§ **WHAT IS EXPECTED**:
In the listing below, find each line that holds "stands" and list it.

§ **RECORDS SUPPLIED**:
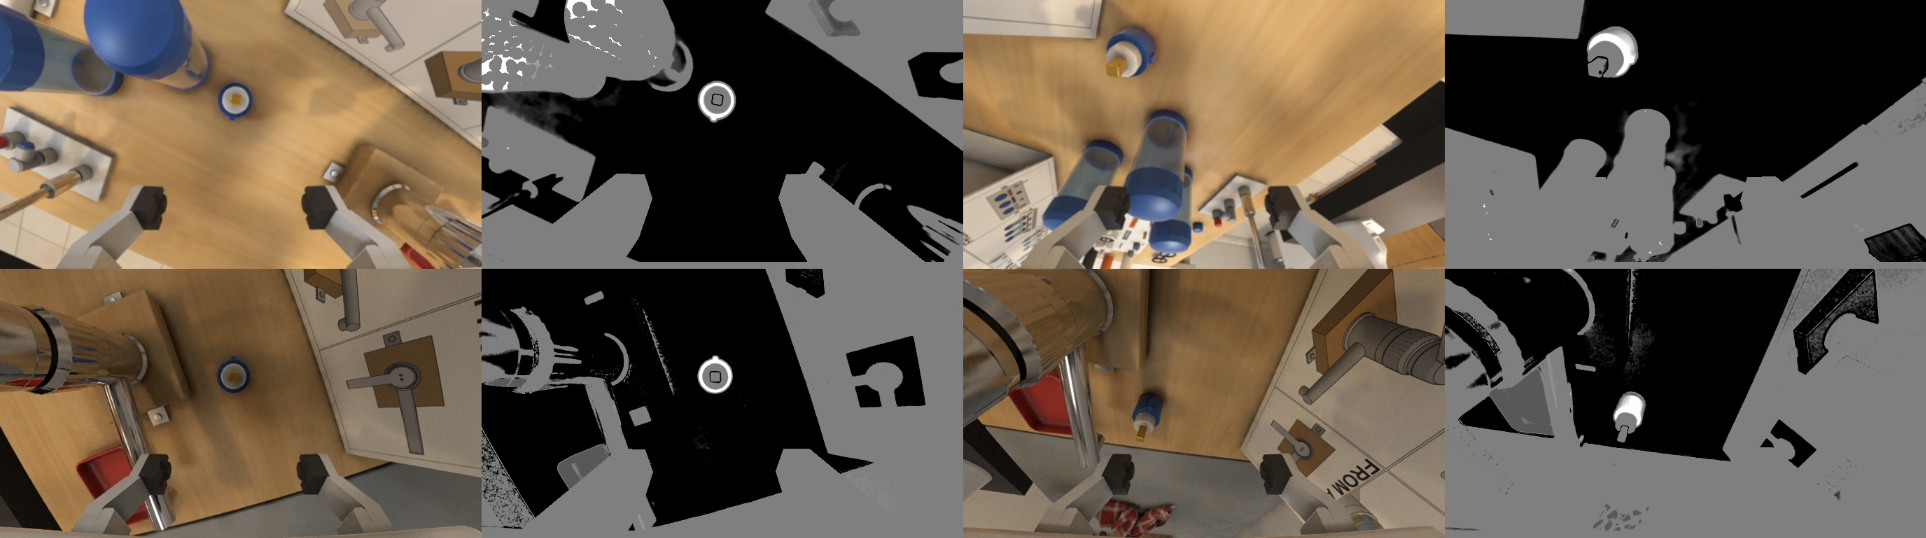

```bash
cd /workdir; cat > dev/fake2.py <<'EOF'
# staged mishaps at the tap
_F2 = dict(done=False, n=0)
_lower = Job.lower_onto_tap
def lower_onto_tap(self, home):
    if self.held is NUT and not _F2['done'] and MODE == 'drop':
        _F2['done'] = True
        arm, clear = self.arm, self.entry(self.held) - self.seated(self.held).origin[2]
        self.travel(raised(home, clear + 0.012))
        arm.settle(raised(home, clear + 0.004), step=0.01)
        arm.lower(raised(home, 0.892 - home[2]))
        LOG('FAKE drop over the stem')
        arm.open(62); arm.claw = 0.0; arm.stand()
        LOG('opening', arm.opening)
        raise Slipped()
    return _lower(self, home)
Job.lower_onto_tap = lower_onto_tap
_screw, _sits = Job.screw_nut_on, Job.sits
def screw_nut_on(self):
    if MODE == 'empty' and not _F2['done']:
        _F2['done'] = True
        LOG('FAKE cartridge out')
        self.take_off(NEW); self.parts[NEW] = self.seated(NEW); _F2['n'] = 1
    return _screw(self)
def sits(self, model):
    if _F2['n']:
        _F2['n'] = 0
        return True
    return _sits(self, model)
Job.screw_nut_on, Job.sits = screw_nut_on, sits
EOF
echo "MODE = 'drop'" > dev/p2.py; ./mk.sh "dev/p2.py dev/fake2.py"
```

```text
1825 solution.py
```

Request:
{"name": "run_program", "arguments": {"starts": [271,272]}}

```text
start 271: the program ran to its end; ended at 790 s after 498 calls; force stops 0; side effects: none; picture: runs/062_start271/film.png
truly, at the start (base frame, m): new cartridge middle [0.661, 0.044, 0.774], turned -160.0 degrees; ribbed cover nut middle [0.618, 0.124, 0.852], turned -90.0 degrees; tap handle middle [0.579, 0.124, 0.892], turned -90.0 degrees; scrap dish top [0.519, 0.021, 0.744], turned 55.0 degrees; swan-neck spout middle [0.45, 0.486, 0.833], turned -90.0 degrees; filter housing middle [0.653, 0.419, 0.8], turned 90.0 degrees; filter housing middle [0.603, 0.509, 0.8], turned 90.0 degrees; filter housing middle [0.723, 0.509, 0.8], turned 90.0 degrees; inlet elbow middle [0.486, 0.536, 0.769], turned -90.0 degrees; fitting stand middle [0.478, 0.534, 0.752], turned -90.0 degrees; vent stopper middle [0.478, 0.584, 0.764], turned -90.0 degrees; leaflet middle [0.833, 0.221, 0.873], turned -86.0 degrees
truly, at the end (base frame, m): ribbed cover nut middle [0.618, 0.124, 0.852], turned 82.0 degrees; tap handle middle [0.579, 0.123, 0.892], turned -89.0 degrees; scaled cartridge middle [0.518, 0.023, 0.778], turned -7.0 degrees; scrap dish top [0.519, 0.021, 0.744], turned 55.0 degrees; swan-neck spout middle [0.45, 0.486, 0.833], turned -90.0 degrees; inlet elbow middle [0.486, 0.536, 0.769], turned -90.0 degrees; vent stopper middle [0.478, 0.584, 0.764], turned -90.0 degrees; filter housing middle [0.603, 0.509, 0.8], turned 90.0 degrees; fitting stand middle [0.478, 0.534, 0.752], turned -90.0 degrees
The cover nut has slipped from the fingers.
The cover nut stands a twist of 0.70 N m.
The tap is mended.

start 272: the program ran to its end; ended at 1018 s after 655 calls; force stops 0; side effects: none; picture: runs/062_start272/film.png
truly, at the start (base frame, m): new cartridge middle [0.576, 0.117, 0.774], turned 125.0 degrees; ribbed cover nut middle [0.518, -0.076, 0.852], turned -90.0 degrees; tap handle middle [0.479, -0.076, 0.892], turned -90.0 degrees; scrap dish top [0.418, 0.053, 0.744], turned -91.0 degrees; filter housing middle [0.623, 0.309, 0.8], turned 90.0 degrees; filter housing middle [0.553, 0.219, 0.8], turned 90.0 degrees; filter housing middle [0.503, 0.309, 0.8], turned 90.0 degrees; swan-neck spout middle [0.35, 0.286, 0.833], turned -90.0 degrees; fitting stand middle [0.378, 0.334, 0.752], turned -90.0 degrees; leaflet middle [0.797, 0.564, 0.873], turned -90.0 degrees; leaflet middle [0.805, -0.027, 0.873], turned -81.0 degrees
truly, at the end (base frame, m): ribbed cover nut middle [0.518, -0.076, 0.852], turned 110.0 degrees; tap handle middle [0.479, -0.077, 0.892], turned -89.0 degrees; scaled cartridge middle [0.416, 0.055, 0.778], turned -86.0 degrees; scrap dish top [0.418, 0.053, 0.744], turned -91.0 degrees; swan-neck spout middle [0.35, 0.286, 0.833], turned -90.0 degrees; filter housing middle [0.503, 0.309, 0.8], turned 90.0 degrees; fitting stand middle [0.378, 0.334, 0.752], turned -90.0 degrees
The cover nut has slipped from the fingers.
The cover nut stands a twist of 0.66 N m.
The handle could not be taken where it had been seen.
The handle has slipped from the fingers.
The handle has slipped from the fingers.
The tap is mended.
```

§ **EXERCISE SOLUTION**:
The cover nut stands a twist of 0.70 N m.
The cover nut stands a twist of 0.66 N m.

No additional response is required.